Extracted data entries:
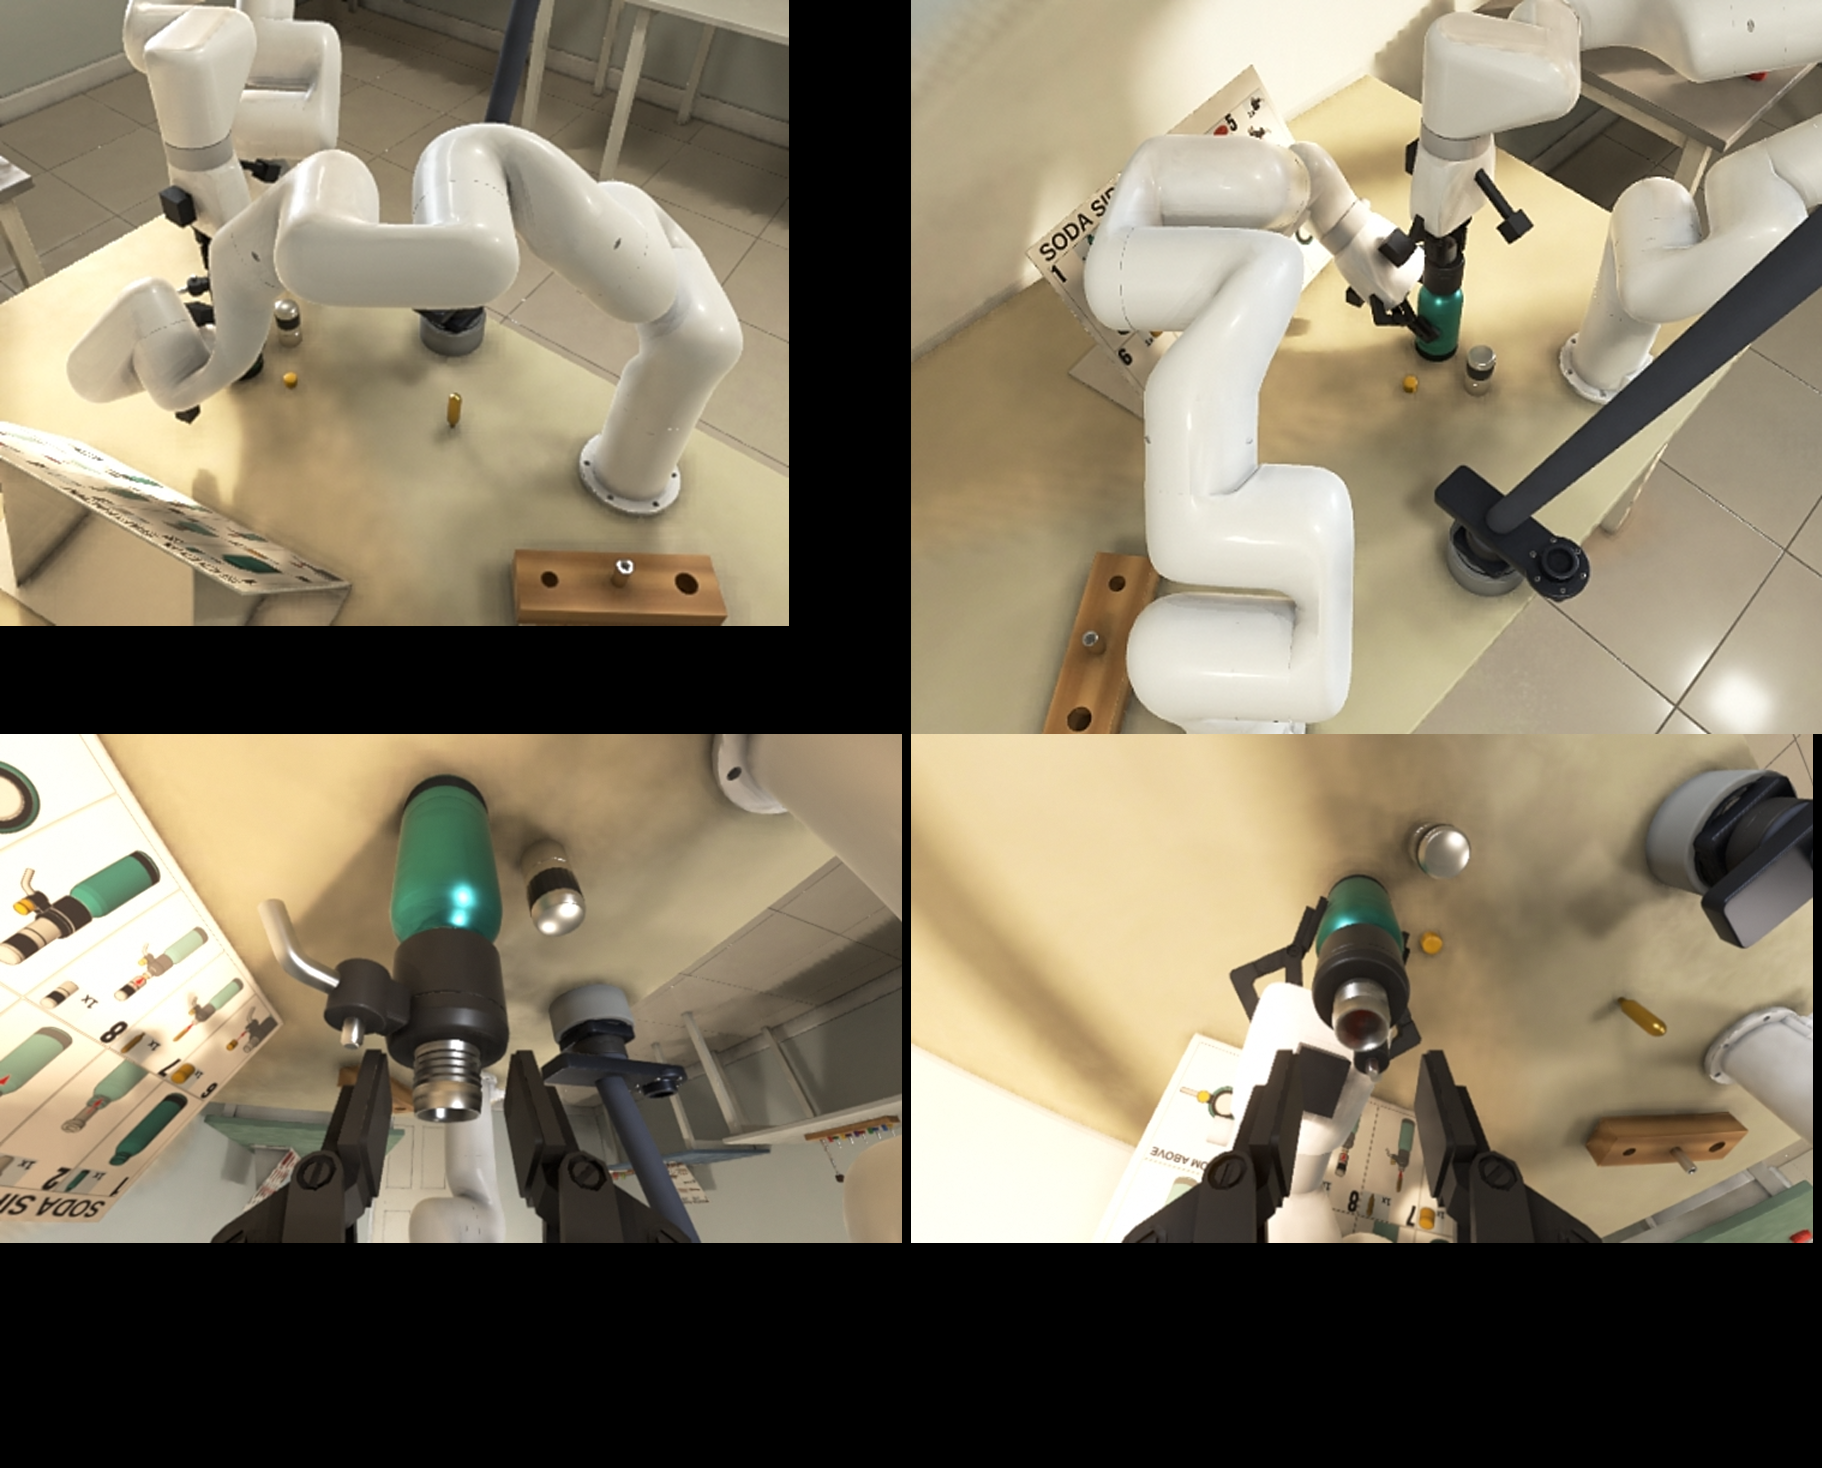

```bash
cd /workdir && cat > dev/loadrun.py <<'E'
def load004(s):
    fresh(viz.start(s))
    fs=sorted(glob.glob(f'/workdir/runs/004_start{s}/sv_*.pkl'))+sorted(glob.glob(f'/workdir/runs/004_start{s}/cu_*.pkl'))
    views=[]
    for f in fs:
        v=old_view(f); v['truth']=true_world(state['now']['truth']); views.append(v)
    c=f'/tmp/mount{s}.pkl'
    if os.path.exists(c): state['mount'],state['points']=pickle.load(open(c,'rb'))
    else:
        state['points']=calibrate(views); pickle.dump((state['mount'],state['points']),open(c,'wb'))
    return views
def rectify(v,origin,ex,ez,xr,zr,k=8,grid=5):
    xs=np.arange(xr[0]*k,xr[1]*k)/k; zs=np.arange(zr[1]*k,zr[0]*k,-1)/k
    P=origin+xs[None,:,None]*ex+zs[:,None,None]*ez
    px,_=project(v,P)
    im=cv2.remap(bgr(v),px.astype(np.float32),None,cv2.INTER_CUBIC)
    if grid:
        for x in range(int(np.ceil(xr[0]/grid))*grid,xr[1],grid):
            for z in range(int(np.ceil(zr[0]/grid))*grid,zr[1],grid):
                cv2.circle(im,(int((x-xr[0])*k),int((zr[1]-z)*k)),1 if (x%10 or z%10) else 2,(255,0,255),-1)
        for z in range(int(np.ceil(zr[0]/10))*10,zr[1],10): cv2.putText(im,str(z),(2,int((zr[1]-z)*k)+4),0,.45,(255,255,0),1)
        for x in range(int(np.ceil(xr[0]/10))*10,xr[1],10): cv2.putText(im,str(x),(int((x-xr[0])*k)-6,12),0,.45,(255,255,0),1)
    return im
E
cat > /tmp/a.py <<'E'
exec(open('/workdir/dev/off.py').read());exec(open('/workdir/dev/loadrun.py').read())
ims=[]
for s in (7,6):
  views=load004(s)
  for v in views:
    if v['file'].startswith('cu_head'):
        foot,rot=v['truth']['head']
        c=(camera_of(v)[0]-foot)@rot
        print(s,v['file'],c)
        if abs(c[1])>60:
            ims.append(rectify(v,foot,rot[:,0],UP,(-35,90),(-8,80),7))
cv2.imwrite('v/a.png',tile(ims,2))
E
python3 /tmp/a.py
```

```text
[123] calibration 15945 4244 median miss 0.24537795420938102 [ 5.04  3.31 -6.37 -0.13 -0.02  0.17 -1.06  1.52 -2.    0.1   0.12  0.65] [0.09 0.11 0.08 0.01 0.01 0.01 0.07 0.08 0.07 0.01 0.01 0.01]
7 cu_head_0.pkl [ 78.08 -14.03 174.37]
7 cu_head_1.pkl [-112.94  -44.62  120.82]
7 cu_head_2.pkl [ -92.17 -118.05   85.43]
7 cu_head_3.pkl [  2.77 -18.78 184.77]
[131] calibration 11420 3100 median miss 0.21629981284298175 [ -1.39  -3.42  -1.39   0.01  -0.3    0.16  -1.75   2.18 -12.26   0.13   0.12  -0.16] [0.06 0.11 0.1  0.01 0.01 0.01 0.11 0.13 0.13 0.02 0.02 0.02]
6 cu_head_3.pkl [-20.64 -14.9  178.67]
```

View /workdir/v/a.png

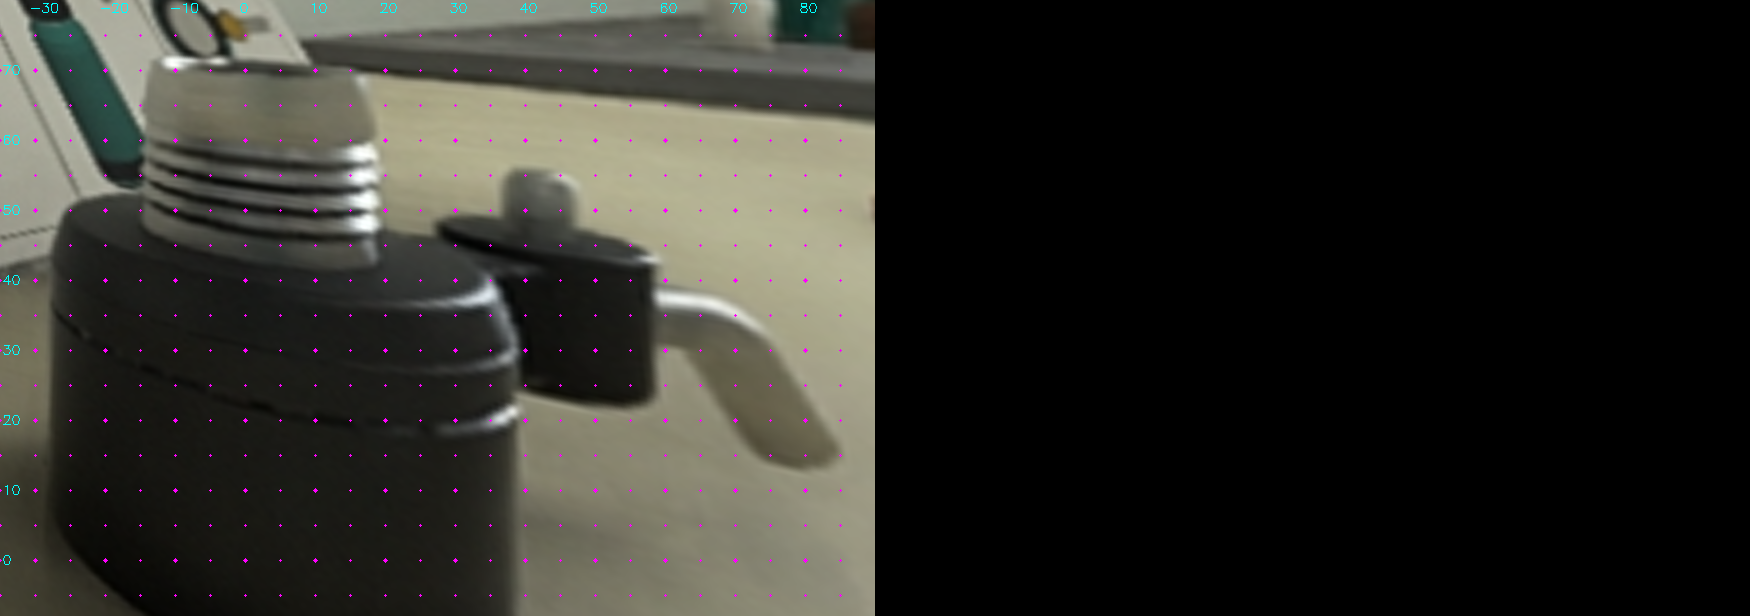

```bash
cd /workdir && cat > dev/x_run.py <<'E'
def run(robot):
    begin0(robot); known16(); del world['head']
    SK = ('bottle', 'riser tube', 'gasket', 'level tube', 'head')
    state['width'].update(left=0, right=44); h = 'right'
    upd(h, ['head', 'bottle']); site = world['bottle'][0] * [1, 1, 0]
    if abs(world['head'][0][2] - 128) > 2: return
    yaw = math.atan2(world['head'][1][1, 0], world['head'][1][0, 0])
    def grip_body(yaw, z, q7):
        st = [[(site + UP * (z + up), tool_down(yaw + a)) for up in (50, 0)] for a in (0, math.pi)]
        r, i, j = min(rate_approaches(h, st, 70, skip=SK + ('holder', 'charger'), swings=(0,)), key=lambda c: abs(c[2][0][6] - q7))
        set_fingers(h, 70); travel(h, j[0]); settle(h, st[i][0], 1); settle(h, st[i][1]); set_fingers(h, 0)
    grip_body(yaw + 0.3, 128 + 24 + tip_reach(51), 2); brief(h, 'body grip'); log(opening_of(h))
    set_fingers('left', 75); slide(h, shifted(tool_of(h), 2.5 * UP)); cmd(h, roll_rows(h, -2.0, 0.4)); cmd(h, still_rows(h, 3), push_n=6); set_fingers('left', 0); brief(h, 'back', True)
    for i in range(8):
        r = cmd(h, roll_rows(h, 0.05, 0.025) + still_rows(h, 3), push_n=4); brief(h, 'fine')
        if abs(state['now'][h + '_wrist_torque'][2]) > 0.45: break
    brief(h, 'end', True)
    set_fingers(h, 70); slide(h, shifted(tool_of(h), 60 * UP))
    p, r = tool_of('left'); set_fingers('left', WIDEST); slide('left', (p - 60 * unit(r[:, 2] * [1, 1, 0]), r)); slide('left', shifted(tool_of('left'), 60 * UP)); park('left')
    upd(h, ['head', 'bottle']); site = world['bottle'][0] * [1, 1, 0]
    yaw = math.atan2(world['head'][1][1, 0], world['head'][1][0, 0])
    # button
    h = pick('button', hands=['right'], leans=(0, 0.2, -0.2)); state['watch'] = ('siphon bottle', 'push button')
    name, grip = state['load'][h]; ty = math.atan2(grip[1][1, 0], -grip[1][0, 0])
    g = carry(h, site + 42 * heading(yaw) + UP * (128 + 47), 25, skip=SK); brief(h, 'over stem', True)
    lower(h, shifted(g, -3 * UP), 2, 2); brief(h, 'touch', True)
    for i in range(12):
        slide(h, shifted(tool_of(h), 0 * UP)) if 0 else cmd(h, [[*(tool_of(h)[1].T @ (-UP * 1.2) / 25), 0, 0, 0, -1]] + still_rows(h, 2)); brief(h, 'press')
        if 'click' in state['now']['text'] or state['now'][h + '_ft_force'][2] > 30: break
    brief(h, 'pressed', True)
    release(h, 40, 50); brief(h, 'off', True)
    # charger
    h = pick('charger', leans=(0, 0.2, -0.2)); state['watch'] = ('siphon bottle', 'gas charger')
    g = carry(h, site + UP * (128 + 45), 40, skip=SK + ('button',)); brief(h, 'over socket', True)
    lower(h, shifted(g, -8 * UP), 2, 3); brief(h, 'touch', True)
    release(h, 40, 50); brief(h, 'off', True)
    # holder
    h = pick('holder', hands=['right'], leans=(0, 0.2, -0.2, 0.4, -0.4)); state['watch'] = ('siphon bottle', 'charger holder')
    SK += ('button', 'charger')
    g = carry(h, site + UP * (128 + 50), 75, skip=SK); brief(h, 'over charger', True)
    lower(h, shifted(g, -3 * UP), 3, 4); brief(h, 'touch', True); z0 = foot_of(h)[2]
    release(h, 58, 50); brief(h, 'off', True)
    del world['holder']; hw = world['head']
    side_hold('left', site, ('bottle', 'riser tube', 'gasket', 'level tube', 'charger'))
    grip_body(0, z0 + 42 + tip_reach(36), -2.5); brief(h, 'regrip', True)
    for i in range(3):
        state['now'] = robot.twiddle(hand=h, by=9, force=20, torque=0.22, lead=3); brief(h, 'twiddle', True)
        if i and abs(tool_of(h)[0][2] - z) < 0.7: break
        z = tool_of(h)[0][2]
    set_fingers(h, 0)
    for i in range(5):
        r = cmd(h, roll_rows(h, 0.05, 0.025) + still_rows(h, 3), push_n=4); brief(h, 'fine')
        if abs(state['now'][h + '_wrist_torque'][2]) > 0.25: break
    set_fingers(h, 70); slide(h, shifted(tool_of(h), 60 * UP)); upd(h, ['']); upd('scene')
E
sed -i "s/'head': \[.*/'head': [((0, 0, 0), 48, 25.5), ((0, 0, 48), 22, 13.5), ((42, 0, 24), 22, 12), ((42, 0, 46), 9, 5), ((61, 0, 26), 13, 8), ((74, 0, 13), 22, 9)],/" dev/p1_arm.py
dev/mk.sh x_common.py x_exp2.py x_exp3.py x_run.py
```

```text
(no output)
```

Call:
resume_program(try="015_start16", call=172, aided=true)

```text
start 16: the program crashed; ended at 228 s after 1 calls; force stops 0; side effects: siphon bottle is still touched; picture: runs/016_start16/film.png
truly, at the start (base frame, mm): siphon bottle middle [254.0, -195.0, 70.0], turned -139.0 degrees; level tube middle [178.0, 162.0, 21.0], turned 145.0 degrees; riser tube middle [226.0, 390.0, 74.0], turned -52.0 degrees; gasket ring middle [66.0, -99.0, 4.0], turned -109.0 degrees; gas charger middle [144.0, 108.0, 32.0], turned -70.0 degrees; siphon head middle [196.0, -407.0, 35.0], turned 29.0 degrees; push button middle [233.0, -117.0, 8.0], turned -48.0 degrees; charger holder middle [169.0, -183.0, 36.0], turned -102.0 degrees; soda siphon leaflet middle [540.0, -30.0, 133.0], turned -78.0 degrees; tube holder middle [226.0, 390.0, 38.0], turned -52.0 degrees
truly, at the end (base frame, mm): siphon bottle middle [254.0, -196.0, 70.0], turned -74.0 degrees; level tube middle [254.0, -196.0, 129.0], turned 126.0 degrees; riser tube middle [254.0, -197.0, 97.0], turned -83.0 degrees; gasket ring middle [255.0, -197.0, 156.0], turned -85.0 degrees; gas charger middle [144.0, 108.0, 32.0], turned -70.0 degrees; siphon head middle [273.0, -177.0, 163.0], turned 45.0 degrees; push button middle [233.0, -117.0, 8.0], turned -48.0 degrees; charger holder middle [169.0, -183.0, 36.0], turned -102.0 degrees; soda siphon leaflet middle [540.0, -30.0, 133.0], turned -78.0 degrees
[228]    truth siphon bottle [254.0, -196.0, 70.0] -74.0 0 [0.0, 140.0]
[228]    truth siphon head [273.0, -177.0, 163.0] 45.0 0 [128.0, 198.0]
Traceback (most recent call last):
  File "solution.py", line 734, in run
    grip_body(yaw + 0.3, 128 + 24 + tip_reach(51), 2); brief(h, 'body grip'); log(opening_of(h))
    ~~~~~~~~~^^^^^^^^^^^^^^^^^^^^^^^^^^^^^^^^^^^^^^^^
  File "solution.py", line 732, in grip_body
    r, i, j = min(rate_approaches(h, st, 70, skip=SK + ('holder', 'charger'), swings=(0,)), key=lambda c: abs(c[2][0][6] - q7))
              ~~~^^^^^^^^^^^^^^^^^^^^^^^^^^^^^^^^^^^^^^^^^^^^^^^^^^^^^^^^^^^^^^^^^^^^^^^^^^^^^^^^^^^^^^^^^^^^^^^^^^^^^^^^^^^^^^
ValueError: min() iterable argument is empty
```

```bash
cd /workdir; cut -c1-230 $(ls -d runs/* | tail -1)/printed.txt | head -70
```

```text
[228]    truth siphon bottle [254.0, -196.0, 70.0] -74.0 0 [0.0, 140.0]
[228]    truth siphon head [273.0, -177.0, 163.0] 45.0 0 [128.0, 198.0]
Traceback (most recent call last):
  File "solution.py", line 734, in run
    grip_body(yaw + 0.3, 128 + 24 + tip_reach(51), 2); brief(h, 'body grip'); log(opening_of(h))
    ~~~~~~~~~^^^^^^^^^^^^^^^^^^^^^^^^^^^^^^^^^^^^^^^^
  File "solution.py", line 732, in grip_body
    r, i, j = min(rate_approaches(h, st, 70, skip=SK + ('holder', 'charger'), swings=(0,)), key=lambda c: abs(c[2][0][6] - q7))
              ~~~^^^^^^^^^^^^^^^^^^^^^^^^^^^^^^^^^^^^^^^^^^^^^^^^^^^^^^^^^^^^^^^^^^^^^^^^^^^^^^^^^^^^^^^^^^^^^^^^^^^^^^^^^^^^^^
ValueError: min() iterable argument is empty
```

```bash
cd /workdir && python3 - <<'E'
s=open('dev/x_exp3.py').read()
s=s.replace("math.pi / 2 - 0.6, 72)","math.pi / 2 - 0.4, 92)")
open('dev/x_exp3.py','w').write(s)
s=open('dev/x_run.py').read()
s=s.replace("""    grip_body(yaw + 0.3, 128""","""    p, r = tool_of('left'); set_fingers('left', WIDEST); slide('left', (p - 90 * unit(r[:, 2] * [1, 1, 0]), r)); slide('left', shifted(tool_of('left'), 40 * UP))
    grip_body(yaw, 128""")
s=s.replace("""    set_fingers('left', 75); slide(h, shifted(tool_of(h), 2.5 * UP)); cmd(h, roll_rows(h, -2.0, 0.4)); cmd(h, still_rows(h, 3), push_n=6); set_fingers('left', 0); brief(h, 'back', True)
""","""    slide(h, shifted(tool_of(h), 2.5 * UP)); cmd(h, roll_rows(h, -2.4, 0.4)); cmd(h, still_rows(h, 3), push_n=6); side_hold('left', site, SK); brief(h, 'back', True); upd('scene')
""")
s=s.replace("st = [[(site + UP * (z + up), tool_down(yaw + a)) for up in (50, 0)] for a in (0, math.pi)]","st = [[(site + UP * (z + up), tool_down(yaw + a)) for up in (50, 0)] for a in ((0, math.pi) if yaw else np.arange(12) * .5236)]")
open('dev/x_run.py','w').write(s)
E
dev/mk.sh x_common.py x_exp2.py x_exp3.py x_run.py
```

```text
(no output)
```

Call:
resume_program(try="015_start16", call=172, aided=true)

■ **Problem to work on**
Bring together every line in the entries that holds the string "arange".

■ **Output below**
    xs=np.arange(xr[0]*k,xr[1]*k)/k; zs=np.arange(zr[1]*k,zr[0]*k,-1)/k
s=s.replace("st = [[(site + UP * (z + up), tool_down(yaw + a)) for up in (50, 0)] for a in (0, math.pi)]","st = [[(site + UP * (z + up), tool_down(yaw + a)) for up in (50, 0)] for a in ((0, math.pi) if yaw else np.arange(12) * .5236)]")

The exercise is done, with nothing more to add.